Et si on regarde en région PACA, et sans même pondérer par les kilométres, c'est quasiment la moitié du trafic qui est du trafic national ou international, donc susceptible d'être intéressés par
les gains de temps d'une ligne TGV. Sans oublier que d'actuels usagers du TER sur les liaisons intervilles Marseille Nice gagneraient aussi à une ligne TGV.
Et tous les autres gagneraient à une ligne littorale libérée des TGV pour intensifier les cadencements des TER périurbains et de maillage régional entre Marseille et Nice.


Par contre, merci de rappeler que ce qui est responsable de l'état déplorable du réseau classique en France, c'est que "la France est l’un des pays où le taux de subventions publiques pour le
réseau ferroviaire est le plus faible, avec 32% en 2013. (...) les dotations annuelles de l’Etat à RFF pour le réseau existant sont passées entre 2004 et 2014 de 2,8 Md€ à 1,9 Md€".
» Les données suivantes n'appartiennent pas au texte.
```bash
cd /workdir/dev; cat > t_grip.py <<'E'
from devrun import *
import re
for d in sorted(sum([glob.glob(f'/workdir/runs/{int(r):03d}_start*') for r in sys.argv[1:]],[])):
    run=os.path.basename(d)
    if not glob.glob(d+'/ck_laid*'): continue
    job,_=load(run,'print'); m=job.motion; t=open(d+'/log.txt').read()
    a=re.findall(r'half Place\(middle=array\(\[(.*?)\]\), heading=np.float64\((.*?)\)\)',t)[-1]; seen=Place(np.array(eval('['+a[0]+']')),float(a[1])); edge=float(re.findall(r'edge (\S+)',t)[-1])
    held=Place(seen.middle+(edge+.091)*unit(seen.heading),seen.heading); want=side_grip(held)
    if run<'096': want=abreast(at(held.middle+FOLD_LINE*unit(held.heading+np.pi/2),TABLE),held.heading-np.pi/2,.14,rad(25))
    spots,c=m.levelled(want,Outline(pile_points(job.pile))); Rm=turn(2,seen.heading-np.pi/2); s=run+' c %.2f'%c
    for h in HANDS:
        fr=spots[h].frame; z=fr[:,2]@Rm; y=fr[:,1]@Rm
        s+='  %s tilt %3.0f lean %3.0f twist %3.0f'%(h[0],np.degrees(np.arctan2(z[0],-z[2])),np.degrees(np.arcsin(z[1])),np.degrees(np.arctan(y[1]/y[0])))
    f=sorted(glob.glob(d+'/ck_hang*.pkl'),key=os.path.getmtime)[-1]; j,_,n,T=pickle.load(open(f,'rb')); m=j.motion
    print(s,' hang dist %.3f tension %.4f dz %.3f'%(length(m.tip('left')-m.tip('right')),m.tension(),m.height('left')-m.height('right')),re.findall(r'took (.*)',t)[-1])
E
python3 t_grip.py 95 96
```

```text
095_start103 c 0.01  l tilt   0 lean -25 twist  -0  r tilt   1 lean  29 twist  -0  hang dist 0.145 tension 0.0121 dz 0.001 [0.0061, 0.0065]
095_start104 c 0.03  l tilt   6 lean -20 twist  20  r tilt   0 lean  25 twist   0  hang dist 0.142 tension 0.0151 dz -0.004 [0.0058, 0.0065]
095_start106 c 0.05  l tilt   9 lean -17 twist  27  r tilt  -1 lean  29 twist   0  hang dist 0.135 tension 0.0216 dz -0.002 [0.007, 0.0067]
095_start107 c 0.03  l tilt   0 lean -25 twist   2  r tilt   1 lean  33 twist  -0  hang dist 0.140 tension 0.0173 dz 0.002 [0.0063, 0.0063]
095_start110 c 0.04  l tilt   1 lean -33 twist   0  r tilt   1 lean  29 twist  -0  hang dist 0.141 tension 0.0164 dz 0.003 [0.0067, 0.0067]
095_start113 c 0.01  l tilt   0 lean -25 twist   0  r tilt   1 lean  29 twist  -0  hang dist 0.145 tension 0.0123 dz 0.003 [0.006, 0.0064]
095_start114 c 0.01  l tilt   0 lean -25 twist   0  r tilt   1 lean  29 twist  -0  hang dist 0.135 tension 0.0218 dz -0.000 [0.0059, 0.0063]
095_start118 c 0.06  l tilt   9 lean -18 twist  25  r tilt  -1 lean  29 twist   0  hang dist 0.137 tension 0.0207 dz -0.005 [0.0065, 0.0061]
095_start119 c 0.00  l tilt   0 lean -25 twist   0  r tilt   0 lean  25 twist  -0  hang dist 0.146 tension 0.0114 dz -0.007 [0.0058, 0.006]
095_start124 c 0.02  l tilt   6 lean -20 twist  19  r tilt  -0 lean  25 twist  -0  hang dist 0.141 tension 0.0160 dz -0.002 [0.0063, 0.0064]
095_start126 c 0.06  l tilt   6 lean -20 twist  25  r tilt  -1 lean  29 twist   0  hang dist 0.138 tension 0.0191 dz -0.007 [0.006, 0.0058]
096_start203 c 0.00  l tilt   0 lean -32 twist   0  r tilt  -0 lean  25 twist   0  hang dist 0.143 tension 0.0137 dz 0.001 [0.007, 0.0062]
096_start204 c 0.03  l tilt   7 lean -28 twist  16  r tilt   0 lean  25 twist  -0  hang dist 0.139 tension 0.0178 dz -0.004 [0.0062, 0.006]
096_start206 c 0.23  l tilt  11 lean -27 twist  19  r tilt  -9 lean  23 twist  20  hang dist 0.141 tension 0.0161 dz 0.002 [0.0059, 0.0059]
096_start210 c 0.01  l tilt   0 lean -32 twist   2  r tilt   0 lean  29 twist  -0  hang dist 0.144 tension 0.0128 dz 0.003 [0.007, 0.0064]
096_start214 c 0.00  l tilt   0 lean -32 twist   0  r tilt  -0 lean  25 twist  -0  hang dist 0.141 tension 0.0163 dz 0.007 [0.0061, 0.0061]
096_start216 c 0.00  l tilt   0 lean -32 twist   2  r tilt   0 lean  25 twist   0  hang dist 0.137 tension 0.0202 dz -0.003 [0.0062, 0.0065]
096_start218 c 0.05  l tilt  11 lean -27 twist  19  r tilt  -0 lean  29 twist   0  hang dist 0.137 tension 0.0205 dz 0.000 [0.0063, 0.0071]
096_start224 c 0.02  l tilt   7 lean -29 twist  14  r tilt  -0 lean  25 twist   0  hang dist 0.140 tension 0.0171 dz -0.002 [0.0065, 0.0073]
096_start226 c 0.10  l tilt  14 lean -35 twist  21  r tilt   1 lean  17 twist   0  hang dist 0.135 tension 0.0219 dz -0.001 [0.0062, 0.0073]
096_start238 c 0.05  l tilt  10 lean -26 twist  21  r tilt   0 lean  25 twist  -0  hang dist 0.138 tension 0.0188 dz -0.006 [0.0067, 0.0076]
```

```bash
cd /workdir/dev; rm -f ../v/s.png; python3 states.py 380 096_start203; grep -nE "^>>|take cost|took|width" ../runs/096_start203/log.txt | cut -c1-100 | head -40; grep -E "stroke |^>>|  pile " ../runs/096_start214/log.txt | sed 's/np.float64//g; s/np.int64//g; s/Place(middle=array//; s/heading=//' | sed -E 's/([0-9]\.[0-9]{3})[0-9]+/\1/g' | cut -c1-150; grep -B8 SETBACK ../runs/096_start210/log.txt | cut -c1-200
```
Ca n'est donc pas le développement du réseau LGV, qui s'est de toute façon en grande partie auto-financé : 12 Milliards d'euros auto-financé et 5Milliards d'euros de crédits publics. Donc sur 35
ans de construction du réseau LGV, c'est tout au plus 2 à 3 années de crédit public du réseau classique.
Et si le réseau classique n'avait que "3 ans de retard", ça serait finalement formidable.